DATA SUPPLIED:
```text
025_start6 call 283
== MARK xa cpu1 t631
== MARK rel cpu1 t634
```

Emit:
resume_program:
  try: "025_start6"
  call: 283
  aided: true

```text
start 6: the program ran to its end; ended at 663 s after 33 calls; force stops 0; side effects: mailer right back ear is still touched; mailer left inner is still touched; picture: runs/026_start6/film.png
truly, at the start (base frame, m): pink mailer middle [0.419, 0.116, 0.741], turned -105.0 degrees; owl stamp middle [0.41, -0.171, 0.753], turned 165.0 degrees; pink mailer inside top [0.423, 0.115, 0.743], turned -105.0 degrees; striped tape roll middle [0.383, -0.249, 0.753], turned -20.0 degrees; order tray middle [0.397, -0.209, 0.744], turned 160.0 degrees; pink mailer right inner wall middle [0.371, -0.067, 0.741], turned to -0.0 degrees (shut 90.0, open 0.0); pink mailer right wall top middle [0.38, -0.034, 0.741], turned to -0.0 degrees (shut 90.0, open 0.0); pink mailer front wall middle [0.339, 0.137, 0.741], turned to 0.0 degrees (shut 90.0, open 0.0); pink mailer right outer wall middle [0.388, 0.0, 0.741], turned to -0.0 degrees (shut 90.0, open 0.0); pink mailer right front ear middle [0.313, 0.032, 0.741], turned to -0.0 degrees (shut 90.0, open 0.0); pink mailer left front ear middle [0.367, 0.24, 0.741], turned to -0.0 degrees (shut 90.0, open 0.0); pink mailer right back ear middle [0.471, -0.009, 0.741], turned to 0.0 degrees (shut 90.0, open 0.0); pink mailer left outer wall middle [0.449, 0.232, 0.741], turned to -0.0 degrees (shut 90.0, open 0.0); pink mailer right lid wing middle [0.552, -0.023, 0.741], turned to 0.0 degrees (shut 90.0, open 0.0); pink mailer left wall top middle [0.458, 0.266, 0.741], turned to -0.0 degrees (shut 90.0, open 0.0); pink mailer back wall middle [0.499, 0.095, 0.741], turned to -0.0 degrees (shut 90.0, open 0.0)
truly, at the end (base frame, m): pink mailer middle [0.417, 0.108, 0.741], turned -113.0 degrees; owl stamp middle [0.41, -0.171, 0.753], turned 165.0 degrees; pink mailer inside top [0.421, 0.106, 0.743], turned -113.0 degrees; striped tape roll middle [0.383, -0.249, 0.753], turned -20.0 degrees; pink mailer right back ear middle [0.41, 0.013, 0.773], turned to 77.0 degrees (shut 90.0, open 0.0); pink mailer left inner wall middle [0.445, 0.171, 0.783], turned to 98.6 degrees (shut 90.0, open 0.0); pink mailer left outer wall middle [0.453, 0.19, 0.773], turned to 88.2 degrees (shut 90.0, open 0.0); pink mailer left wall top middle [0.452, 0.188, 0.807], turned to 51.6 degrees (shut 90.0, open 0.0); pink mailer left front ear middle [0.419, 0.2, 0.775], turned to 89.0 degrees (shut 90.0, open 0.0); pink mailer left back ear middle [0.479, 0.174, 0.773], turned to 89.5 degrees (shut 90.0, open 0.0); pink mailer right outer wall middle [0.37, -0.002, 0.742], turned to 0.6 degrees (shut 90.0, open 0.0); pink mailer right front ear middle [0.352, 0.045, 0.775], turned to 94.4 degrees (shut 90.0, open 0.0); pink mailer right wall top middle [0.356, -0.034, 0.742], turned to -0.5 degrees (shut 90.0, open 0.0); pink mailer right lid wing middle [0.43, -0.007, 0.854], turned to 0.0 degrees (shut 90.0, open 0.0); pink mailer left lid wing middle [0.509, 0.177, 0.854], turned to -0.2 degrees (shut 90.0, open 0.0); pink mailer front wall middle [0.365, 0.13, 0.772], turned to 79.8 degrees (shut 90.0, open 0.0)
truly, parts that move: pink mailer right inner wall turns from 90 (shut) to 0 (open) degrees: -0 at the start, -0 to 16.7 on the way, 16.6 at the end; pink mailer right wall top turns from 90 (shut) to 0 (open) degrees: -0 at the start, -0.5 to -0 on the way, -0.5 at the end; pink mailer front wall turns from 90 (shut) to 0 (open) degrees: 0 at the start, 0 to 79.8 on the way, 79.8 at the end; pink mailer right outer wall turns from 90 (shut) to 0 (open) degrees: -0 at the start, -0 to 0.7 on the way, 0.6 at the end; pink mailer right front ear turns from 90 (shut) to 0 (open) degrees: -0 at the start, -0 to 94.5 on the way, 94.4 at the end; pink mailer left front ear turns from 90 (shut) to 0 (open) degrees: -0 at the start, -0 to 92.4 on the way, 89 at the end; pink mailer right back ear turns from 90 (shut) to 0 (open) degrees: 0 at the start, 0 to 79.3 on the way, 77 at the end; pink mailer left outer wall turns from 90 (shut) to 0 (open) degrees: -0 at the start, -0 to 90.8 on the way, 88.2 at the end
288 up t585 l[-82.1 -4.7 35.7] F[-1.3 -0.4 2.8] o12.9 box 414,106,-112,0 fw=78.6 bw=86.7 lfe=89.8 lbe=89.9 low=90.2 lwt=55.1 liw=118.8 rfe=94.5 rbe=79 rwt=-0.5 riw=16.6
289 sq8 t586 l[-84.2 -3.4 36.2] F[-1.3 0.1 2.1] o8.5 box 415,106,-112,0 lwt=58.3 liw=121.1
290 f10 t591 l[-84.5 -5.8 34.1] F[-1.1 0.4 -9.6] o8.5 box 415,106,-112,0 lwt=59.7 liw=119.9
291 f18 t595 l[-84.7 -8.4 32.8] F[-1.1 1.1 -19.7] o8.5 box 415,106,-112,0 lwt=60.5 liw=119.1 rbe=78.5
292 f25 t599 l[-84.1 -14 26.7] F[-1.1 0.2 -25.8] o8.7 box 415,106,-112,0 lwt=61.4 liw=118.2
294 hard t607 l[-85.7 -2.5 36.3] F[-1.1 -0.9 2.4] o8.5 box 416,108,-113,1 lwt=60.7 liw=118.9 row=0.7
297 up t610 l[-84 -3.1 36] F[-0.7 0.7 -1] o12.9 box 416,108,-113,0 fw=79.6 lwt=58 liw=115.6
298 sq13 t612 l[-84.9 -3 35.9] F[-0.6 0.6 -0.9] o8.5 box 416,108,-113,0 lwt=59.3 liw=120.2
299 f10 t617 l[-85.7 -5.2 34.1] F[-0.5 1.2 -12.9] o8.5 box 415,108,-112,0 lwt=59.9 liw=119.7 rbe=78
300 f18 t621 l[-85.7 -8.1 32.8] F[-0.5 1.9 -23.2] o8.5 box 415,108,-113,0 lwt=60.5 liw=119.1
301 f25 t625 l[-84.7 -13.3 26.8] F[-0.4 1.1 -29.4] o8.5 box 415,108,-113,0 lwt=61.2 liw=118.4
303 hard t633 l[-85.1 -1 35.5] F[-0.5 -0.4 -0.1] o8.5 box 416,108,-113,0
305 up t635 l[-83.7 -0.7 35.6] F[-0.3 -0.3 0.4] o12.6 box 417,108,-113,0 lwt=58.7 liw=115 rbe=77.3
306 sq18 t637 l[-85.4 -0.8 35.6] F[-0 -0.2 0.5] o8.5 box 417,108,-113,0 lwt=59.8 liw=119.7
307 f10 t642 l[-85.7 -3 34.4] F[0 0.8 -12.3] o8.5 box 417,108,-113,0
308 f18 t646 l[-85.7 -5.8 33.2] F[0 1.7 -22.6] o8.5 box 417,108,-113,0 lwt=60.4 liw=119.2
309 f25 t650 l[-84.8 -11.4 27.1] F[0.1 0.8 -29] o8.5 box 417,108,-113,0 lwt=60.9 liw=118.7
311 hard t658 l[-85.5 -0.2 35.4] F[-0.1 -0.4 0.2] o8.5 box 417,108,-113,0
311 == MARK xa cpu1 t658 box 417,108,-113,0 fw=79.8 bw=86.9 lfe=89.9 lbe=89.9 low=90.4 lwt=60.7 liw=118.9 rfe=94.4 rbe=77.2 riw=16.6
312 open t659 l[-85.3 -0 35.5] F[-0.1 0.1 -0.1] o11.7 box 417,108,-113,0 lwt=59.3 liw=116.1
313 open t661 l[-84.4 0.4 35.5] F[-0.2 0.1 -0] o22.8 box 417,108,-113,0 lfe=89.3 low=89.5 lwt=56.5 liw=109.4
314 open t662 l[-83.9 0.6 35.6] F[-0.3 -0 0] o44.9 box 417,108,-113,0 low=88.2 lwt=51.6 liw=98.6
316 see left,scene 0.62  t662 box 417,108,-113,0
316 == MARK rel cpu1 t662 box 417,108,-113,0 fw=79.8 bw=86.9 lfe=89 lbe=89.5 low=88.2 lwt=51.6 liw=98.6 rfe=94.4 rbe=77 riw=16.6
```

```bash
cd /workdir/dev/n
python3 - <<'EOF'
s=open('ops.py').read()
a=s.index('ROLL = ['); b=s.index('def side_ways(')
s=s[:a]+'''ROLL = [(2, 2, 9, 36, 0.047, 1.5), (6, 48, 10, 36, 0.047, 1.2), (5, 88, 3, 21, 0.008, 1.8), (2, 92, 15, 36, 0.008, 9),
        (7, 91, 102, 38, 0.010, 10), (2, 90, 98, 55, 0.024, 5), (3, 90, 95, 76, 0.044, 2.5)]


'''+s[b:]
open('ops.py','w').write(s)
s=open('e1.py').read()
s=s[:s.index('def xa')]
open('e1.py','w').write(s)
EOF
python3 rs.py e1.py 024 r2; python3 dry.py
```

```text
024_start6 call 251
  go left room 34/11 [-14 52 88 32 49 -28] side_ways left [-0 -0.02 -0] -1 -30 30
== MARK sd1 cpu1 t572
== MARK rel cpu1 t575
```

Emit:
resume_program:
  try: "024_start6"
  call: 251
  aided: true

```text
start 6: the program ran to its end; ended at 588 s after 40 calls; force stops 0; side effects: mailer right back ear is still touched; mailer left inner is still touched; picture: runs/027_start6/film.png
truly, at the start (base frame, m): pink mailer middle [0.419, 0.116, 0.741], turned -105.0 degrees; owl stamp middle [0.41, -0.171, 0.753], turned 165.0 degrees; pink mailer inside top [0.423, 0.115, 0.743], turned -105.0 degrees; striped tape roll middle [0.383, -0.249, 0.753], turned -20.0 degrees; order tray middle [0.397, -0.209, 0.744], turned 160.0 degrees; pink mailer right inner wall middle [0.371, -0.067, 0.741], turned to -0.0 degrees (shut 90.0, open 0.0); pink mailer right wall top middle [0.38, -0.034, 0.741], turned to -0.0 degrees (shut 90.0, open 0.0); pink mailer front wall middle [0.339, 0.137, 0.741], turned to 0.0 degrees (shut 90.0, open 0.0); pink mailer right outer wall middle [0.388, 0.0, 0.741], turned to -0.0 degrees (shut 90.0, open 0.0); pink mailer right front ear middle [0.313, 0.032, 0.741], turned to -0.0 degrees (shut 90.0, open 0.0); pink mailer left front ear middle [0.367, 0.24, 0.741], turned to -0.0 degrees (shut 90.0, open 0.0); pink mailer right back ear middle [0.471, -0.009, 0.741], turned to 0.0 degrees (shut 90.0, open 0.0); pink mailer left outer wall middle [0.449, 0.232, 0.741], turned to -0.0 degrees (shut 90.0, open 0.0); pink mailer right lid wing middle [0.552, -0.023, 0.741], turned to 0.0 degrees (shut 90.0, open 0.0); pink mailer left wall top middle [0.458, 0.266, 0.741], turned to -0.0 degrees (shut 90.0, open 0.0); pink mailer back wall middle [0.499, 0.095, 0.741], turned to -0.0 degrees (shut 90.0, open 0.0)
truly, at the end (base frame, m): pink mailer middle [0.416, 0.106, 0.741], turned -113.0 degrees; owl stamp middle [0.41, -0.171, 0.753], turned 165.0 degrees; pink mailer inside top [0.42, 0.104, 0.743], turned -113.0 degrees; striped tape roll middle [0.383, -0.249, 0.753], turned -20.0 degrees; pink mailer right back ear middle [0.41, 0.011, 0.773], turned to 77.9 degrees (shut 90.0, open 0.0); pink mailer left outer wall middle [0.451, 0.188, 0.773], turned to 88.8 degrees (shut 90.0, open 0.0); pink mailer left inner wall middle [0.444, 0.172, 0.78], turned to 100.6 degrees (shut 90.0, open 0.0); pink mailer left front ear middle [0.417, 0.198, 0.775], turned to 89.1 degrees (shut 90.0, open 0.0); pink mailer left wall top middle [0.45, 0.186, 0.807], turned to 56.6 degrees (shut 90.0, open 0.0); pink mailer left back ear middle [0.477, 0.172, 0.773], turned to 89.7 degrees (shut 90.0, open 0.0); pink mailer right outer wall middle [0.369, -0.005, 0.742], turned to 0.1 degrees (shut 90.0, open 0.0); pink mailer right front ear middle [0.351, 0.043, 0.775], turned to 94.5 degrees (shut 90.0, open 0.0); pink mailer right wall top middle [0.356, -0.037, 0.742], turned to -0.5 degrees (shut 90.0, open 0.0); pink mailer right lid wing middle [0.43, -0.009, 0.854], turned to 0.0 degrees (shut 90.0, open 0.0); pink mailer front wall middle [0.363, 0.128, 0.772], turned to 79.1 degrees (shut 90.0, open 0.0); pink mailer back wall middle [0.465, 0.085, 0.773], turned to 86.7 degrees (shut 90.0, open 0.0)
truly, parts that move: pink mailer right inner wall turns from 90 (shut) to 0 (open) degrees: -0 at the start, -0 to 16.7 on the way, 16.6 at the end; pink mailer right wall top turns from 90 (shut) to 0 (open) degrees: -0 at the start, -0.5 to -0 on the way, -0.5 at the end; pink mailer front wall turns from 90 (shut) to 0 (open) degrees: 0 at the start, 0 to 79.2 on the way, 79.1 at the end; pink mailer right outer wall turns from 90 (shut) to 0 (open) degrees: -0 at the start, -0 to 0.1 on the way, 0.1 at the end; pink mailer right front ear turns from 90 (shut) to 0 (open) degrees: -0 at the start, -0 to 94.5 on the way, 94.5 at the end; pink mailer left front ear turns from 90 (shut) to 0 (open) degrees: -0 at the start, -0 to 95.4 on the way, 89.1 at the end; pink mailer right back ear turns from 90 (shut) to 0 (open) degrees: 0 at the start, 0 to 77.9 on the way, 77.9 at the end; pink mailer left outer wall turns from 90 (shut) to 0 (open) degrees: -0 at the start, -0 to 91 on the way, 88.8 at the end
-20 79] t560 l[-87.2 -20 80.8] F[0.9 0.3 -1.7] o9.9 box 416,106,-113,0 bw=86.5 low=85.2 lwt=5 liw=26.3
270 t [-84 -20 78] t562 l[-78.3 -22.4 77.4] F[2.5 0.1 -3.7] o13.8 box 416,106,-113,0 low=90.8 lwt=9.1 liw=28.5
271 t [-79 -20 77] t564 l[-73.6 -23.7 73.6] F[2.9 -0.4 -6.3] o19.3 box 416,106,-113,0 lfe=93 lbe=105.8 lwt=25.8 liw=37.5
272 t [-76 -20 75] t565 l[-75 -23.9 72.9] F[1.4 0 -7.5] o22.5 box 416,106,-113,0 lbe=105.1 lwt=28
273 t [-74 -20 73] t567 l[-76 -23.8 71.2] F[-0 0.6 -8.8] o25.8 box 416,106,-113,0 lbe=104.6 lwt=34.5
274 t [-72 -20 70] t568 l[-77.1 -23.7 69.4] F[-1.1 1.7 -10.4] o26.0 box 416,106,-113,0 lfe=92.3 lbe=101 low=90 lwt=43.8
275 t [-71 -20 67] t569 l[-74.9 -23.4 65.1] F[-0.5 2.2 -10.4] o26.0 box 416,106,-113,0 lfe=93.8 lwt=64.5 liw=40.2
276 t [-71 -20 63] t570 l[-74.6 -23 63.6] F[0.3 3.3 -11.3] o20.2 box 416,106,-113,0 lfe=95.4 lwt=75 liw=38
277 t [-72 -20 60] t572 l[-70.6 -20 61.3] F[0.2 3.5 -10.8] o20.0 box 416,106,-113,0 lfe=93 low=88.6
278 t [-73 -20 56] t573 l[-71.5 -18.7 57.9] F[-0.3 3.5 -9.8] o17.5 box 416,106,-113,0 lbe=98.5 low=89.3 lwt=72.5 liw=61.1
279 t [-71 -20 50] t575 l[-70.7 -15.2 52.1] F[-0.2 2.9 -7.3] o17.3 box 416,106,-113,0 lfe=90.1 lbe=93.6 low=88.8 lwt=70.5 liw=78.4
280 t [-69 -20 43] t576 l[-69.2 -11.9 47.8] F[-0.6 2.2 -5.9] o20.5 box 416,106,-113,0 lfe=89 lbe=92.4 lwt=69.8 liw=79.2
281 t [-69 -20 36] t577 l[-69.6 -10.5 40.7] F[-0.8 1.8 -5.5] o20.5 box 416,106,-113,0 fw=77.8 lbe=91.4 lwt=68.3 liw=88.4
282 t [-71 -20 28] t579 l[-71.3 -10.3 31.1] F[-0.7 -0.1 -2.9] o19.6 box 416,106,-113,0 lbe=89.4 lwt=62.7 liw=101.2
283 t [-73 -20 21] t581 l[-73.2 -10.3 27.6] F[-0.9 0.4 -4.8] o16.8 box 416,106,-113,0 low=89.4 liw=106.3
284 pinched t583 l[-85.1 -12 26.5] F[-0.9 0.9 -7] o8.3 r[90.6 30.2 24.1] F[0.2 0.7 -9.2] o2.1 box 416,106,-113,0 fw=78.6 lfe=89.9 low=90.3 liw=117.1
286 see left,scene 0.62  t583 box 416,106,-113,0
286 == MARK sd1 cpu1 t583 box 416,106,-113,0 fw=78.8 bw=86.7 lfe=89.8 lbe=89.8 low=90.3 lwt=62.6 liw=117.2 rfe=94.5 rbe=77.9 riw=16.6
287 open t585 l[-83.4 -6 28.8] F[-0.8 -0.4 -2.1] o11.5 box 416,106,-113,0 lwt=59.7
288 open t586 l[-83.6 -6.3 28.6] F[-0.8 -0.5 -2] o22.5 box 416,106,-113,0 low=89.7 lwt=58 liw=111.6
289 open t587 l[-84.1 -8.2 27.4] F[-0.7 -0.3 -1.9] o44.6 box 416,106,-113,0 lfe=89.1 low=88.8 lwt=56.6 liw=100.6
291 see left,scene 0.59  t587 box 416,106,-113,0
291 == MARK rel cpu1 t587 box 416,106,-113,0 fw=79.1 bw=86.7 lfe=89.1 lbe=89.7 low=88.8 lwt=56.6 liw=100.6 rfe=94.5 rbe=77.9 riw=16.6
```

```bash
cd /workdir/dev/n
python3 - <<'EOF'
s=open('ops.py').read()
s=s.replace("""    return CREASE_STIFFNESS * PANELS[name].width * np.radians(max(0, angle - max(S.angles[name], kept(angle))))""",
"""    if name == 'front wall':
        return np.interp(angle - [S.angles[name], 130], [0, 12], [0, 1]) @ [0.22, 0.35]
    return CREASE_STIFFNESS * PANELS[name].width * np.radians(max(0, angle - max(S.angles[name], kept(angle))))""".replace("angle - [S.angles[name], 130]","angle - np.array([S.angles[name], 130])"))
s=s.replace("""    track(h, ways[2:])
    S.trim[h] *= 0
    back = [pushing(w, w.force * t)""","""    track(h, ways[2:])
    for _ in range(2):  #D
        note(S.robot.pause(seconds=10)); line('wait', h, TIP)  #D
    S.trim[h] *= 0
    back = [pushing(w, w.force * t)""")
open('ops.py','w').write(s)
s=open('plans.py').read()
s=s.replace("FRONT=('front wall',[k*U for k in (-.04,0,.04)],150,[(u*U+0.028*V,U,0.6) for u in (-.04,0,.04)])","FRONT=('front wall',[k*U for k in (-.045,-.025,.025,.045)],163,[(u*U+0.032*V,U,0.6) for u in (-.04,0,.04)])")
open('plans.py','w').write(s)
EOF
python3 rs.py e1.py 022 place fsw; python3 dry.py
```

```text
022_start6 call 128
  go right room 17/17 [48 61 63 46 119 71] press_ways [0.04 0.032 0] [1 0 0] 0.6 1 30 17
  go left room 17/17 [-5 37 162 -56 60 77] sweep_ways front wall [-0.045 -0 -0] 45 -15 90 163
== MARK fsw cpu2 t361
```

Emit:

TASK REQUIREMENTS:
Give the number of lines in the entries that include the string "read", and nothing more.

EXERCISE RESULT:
4